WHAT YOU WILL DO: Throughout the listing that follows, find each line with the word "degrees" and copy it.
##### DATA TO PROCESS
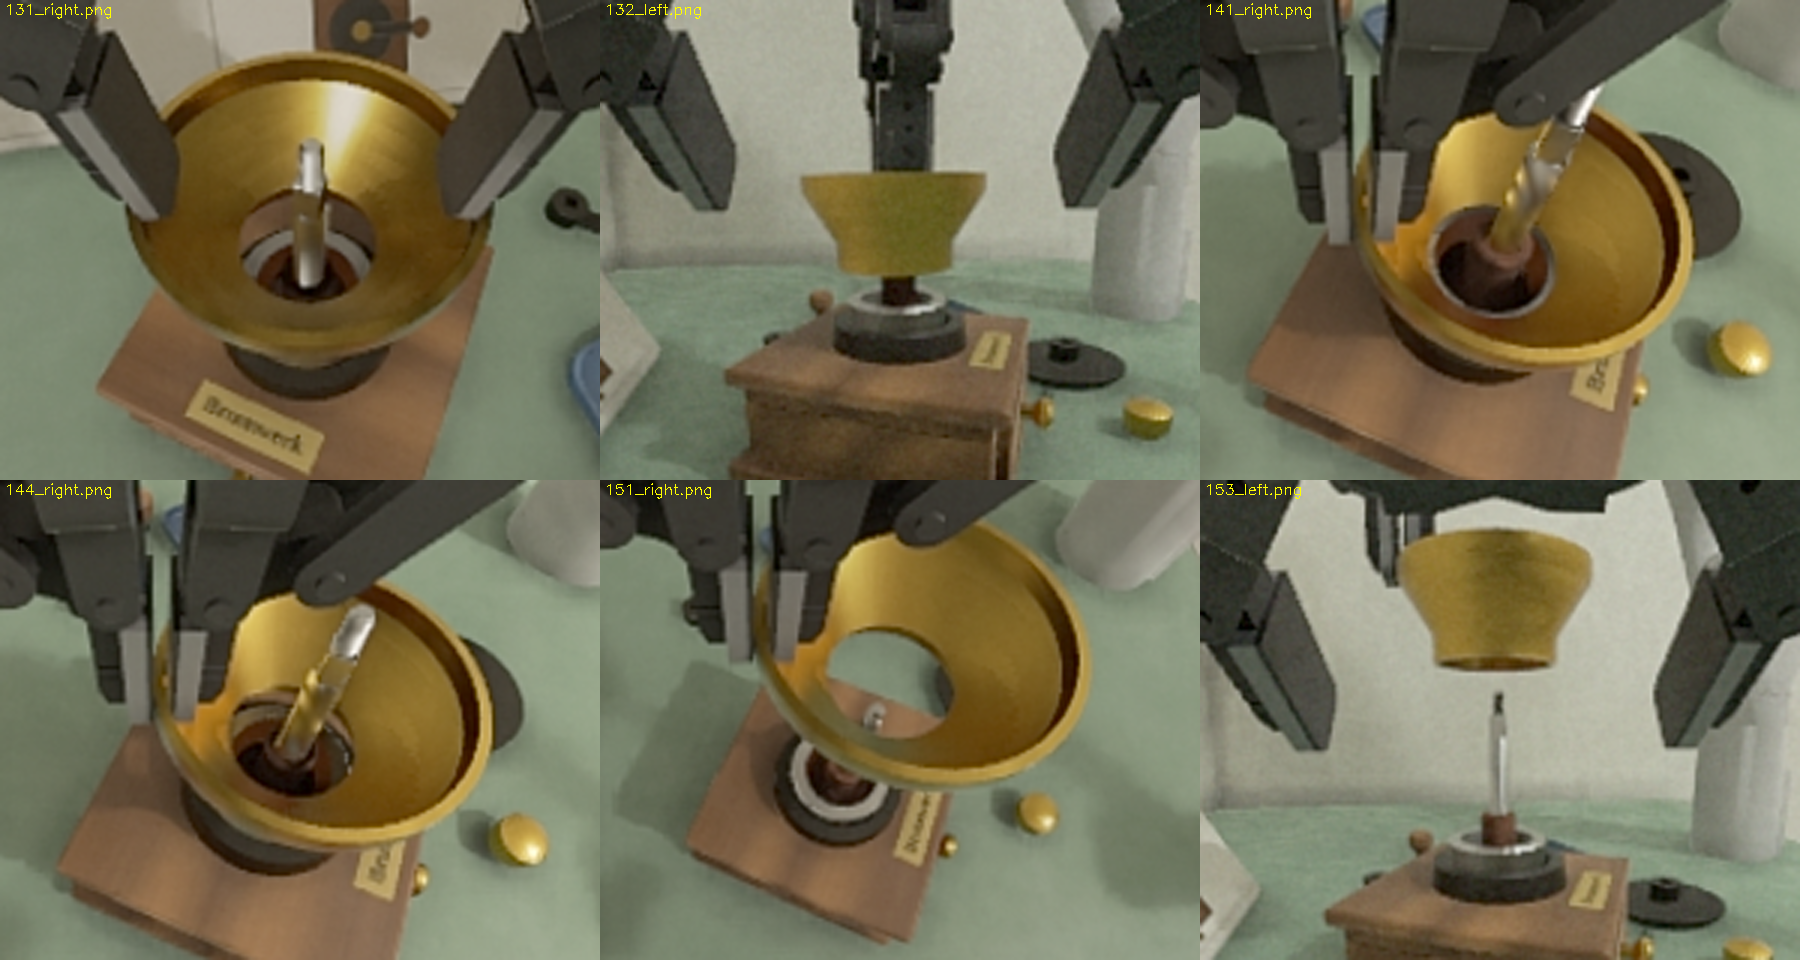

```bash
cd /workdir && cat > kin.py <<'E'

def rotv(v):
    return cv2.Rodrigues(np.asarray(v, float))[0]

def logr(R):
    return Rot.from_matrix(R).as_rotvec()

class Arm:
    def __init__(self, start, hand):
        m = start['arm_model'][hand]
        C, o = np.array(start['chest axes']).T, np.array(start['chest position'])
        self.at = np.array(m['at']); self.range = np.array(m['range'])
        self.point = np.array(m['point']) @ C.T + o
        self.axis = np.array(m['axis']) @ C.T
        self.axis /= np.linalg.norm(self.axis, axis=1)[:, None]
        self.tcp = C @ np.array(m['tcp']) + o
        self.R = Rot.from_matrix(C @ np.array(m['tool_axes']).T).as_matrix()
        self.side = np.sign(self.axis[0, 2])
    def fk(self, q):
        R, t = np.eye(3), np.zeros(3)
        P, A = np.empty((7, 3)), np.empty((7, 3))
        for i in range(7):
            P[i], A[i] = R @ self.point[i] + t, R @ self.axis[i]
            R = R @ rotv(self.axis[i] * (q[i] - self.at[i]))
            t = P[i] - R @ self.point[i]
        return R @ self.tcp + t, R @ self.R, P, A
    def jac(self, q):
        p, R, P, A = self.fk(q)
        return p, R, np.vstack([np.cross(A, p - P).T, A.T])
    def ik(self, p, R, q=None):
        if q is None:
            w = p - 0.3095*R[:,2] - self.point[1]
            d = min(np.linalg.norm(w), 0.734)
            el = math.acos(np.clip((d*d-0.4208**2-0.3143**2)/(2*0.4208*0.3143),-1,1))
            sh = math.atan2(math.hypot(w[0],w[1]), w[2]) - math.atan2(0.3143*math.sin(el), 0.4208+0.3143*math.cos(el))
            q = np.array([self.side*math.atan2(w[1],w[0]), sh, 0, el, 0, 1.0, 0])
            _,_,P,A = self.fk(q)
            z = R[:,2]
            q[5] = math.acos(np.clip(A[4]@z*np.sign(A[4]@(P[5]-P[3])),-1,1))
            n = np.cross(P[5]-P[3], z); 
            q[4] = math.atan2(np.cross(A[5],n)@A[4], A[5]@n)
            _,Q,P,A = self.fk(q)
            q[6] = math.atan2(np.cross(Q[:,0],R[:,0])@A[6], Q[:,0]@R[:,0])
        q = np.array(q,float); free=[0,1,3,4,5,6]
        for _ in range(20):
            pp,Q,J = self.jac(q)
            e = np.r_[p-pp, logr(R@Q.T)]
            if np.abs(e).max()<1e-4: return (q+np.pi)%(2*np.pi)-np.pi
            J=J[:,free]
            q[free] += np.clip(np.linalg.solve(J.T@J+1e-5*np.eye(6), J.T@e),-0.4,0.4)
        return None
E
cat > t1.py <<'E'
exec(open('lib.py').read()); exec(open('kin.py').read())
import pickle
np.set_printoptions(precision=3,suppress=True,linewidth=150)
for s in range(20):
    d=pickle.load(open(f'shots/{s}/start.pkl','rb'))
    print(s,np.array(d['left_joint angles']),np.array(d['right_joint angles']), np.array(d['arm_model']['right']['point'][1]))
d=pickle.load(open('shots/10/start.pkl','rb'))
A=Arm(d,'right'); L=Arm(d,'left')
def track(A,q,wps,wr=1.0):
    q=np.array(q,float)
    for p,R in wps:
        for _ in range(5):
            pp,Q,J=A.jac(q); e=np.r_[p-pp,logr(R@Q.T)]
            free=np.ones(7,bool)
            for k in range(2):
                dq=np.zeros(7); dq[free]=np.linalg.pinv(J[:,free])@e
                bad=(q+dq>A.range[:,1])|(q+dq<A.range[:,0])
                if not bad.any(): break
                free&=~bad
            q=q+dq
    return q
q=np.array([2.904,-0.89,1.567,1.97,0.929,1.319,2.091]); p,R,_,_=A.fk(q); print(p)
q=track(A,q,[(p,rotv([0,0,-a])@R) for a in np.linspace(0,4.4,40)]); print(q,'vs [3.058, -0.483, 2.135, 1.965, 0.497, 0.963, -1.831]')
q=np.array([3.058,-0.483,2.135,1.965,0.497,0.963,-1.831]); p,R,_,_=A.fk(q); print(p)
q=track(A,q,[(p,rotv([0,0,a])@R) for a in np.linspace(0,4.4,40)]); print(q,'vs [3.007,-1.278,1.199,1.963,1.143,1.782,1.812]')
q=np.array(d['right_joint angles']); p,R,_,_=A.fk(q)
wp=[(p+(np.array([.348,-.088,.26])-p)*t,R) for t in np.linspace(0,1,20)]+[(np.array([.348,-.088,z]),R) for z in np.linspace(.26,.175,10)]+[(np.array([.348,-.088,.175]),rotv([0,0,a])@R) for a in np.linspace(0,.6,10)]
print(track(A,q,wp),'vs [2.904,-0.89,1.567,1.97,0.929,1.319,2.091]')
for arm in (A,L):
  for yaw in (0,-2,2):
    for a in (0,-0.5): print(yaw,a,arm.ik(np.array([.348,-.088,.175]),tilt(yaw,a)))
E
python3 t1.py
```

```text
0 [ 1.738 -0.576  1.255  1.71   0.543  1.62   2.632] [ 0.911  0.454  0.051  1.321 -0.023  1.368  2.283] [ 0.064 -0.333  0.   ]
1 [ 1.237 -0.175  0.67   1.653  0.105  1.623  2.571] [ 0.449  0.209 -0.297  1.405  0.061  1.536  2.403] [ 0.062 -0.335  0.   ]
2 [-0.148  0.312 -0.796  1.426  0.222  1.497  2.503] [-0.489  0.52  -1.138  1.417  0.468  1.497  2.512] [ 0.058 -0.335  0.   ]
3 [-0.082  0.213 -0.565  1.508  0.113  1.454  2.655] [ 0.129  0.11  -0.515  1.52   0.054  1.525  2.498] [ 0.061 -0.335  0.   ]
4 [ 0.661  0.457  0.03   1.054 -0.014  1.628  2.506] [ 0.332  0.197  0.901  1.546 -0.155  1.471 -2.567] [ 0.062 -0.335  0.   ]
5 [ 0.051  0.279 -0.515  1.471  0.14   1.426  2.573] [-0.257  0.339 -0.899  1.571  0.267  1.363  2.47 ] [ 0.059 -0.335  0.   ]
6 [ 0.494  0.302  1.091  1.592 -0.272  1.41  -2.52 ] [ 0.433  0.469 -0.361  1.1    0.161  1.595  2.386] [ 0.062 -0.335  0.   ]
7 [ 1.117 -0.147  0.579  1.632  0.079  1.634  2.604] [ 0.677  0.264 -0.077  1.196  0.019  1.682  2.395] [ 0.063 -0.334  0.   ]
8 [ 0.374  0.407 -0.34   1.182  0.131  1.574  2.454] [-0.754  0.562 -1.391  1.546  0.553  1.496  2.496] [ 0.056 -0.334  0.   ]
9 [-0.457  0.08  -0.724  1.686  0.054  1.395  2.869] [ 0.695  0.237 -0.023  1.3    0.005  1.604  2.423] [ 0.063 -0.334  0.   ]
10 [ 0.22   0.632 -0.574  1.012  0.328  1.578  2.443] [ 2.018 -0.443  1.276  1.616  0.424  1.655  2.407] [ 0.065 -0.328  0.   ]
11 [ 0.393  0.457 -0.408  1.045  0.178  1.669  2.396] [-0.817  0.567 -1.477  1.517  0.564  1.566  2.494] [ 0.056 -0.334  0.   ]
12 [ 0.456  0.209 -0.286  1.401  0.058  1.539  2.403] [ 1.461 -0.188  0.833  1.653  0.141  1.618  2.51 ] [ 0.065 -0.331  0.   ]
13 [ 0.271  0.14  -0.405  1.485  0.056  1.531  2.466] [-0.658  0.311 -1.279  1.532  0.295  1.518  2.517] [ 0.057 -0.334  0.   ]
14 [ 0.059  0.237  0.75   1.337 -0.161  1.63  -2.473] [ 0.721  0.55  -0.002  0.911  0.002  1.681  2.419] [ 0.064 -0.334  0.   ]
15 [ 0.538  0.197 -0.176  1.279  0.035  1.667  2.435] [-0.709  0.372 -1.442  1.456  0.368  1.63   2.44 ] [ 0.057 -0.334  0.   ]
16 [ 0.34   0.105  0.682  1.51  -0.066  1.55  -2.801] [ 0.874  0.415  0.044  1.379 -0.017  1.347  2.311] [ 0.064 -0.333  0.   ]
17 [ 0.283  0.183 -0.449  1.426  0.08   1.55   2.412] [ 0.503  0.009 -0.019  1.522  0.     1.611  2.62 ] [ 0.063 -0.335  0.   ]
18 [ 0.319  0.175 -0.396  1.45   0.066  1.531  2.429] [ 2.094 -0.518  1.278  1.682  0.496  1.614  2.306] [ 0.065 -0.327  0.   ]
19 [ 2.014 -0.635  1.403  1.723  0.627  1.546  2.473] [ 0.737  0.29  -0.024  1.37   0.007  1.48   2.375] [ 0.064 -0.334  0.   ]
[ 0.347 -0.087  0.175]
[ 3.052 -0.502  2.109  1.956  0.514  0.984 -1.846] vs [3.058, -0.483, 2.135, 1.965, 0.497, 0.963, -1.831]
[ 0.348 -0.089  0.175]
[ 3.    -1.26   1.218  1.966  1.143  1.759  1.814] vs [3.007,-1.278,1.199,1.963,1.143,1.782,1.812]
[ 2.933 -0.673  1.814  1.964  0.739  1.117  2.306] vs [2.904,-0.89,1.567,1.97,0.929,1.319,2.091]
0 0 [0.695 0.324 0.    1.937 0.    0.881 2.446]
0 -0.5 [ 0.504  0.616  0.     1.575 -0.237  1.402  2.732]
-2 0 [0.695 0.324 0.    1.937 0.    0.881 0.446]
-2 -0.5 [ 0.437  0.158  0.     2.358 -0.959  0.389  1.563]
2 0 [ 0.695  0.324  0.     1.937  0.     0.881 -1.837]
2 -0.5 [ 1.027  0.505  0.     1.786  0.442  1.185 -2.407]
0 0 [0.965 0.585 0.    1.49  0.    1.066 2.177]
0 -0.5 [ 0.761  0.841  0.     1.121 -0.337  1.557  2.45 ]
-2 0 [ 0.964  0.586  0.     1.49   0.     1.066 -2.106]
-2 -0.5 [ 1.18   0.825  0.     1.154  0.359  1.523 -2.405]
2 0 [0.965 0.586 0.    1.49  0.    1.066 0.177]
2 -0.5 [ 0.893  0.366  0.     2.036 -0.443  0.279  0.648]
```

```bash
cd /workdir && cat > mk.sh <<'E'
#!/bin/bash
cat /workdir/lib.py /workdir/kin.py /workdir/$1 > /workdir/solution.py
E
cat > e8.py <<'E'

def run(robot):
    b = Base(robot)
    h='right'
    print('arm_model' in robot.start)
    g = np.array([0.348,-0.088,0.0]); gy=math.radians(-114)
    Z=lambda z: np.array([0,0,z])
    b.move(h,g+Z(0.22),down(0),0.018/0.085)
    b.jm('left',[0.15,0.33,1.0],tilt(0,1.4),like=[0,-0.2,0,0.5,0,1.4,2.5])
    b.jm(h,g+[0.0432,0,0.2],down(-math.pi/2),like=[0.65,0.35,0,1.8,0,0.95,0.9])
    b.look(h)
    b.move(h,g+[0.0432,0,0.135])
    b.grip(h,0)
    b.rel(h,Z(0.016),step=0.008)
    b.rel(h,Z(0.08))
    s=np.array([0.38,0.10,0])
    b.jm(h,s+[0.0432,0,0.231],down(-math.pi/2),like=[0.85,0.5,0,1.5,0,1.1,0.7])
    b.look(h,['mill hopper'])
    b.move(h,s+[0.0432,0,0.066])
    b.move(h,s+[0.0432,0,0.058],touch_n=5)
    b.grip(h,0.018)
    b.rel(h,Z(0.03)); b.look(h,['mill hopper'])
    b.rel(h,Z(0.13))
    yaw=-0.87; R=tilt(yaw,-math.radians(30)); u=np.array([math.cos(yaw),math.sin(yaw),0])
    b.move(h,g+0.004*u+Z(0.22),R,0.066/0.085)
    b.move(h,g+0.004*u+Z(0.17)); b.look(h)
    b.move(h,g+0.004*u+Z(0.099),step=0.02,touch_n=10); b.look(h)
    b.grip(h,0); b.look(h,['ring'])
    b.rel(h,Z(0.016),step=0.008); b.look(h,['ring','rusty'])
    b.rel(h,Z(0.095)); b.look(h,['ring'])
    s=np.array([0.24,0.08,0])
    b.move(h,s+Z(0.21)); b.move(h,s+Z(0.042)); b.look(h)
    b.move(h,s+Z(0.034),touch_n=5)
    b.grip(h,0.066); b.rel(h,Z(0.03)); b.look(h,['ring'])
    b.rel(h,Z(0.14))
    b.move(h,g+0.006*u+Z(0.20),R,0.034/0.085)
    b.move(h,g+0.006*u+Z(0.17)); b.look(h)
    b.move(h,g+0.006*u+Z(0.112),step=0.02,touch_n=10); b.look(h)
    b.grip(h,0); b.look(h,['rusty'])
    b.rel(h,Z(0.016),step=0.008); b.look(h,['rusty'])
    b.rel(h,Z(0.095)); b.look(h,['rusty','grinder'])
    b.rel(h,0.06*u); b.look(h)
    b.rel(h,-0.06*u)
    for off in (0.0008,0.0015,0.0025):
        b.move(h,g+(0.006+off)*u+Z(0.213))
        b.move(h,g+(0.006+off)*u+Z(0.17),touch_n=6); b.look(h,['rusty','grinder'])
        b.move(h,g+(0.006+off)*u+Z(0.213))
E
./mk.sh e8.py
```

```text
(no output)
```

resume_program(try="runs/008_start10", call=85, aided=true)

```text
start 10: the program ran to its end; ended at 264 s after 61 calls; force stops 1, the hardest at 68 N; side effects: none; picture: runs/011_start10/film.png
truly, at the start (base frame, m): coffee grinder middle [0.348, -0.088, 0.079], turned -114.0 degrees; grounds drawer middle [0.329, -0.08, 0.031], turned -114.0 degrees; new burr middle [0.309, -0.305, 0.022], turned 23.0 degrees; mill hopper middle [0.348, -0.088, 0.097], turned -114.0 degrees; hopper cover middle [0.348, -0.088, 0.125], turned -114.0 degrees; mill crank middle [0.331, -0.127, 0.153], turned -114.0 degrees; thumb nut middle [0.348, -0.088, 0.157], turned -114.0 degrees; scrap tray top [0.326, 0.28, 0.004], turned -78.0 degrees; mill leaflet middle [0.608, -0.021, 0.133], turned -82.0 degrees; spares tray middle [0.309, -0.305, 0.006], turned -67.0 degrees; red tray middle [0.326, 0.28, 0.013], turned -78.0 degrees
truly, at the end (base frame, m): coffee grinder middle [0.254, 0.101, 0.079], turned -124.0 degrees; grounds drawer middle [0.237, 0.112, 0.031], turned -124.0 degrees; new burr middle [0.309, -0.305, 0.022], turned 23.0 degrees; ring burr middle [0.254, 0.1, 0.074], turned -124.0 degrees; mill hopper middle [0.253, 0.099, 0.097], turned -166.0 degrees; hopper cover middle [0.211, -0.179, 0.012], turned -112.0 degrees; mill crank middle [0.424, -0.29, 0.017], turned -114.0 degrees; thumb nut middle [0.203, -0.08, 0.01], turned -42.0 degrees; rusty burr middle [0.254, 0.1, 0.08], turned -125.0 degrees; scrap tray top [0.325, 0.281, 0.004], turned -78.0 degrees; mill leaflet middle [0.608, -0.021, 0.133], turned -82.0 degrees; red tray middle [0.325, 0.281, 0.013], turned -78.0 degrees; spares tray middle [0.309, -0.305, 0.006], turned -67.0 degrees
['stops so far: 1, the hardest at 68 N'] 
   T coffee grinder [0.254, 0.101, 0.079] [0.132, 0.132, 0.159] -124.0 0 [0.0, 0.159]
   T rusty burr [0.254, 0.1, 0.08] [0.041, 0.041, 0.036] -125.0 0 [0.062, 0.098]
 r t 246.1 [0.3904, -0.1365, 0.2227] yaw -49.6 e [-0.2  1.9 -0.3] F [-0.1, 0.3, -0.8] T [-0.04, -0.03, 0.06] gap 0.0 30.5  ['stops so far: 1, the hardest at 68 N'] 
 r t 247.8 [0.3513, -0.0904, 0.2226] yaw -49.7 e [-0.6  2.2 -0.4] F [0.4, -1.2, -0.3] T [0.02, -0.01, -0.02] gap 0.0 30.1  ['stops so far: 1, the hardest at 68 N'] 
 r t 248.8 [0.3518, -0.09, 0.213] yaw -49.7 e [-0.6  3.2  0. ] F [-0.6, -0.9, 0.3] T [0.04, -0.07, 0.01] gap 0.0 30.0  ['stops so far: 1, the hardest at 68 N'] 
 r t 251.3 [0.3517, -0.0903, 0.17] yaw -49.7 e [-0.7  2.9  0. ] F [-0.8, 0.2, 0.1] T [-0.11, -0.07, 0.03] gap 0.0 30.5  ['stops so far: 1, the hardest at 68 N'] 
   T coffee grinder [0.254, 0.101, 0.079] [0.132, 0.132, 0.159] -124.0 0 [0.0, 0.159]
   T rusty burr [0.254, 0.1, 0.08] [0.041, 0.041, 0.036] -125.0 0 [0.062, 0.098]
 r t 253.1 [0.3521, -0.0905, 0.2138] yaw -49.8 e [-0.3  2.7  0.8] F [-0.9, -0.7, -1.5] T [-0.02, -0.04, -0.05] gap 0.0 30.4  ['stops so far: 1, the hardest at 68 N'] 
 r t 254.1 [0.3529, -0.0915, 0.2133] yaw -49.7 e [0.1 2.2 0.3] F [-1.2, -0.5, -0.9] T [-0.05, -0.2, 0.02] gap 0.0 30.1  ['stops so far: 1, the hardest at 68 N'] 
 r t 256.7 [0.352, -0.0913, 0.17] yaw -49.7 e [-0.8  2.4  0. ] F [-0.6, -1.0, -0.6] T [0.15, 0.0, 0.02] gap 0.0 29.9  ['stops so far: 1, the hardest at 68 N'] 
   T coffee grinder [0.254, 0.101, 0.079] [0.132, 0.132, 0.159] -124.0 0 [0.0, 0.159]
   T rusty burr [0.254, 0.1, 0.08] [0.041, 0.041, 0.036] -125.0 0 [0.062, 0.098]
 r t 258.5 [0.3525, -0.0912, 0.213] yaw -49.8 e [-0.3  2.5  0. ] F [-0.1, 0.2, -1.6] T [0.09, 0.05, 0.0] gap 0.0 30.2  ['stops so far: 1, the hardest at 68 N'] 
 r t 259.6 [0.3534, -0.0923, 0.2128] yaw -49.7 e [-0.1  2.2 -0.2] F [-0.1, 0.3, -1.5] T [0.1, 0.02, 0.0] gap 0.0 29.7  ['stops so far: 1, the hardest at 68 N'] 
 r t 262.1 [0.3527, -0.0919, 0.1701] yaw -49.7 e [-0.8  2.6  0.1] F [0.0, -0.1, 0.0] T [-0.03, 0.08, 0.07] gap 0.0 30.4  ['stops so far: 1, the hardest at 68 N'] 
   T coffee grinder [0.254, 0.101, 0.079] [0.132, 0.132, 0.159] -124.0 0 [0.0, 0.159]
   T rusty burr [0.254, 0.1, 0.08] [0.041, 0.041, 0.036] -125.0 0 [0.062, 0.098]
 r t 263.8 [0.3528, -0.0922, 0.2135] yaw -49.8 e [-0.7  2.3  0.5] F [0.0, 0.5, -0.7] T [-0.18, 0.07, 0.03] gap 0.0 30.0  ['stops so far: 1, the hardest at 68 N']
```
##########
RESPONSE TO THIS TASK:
truly, at the start (base frame, m): coffee grinder middle [0.348, -0.088, 0.079], turned -114.0 degrees; grounds drawer middle [0.329, -0.08, 0.031], turned -114.0 degrees; new burr middle [0.309, -0.305, 0.022], turned 23.0 degrees; mill hopper middle [0.348, -0.088, 0.097], turned -114.0 degrees; hopper cover middle [0.348, -0.088, 0.125], turned -114.0 degrees; mill crank middle [0.331, -0.127, 0.153], turned -114.0 degrees; thumb nut middle [0.348, -0.088, 0.157], turned -114.0 degrees; scrap tray top [0.326, 0.28, 0.004], turned -78.0 degrees; mill leaflet middle [0.608, -0.021, 0.133], turned -82.0 degrees; spares tray middle [0.309, -0.305, 0.006], turned -67.0 degrees; red tray middle [0.326, 0.28, 0.013], turned -78.0 degrees
truly, at the end (base frame, m): coffee grinder middle [0.254, 0.101, 0.079], turned -124.0 degrees; grounds drawer middle [0.237, 0.112, 0.031], turned -124.0 degrees; new burr middle [0.309, -0.305, 0.022], turned 23.0 degrees; ring burr middle [0.254, 0.1, 0.074], turned -124.0 degrees; mill hopper middle [0.253, 0.099, 0.097], turned -166.0 degrees; hopper cover middle [0.211, -0.179, 0.012], turned -112.0 degrees; mill crank middle [0.424, -0.29, 0.017], turned -114.0 degrees; thumb nut middle [0.203, -0.08, 0.01], turned -42.0 degrees; rusty burr middle [0.254, 0.1, 0.08], turned -125.0 degrees; scrap tray top [0.325, 0.281, 0.004], turned -78.0 degrees; mill leaflet middle [0.608, -0.021, 0.133], turned -82.0 degrees; red tray middle [0.325, 0.281, 0.013], turned -78.0 degrees; spares tray middle [0.309, -0.305, 0.006], turned -67.0 degrees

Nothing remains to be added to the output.